Two Studies Provide Insight Into Cocaine Addiction
Treating a cocaine addiction is challenging because the rate of relapse is high. Often, those who enter treatment are not able to maintain abstinence once they leave treatment and are again exposed to the triggers that they associate with the drug.
Two new studies offer promising information for the treatment of cocaine addiction. In one study, supported by the National Institutes of health, scientists at the University of California-Irvine identified a blocking hormone effective with hunger that may also be used to limit the temptation to use cocaine.
The researchers, Shinjae Chung and Olivier Civelli, observed how the melanin-concentrating hormone (MCH) and dopamine react to the use of cocaine in an individual’s brain. The researchers found that when MCH was blocked, the person experienced a lessening in their craving for cocaine. Dopamine is a neurotransmitter that is central to the brain’s pleasure response.
This is the first research study to examine the role of MCH and dopamine in relation to cocaine addiction, as well as providing evidence that the reaction is occurring in the nucleus accumbens. The nucleum accumbens is the area of the brain that is responsible for processing pleasure as well as fear. It is also the region of the brain affected by addiction.
The researchers worked with animal models that had developed a cocaine craving to examine the levels of MCH and dopamine in the nucleum accumbens of the mice. After the scientists used a formula designed to block MCH, the mice did not exhibit a craving for cocaine. In addition, the researchers observed that mice that lacked certain key receptors for MCH were significantly less likely to exhibit cravings for the drug.
The second study was conducted by Dr. Marco Leyton of the Montreal Neurological Institute at McGill University and was featured in the May edition of Biological Psychiatry. Dr. Leyton and colleagues examined a link between the brain’s reward circuits and cocaine and individuals’ likelihood of developing an addiction.
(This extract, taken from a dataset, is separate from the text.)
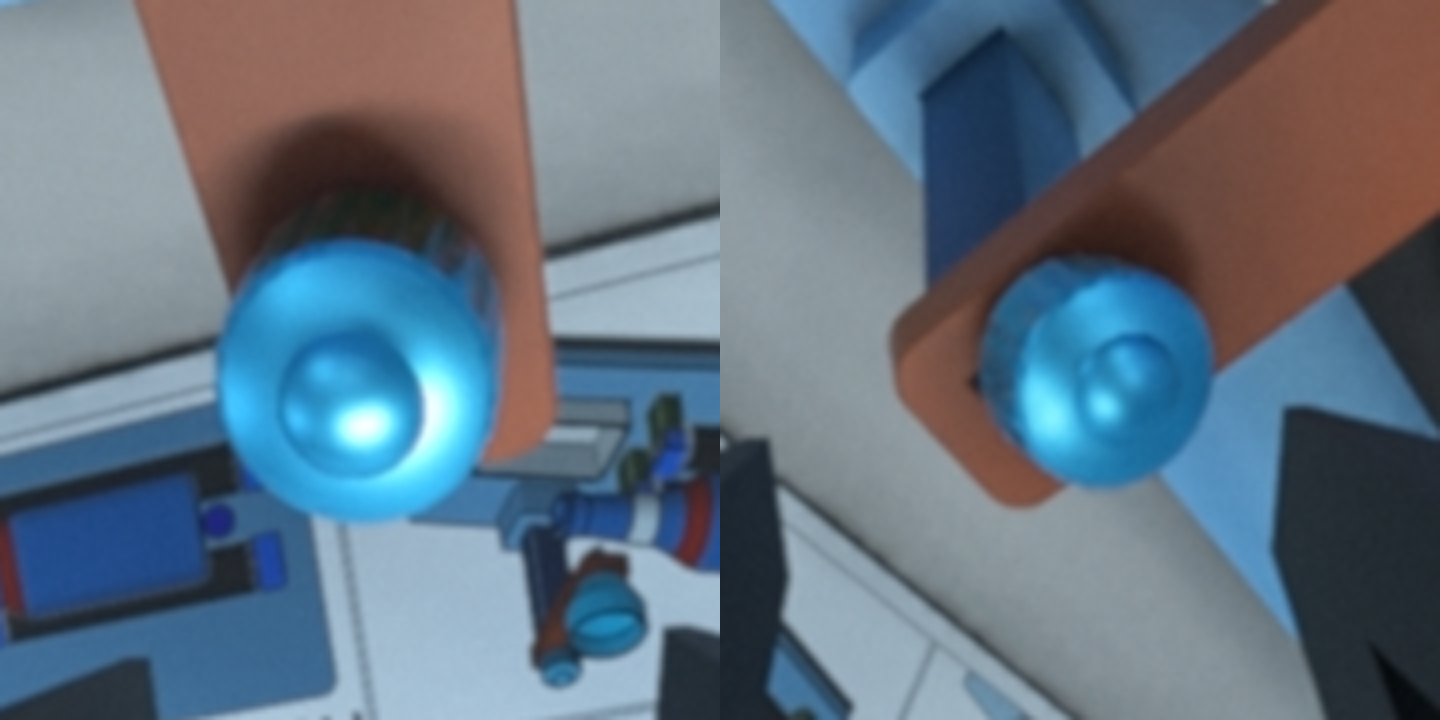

Dopamine levels in the brain are important in how the brain processes the use of addictive drugs and the reward or pleasure experienced when using them. To observe the effects of cocaine on this region of the brain, the researchers recruited ten individuals who were not addicted to the drug to sniff cocaine on the first day of the study, followed by sniffing a placebo on the second day.
The researchers examined the effects on the brain using PET scans and also used blood tests, conducted both before as well as after the cocaine and placebo were used.
The researchers discovered that the activation of dopamine through cocaine use varied between the participants. Those who had used cocaine less previously had a lower release of dopamine, while those who had used more cocaine previously had a higher release of dopamine.
The results of the study indicate that there may be a connection between the reward-circuit response and the likelihood that a person may develop an addiction to the drug.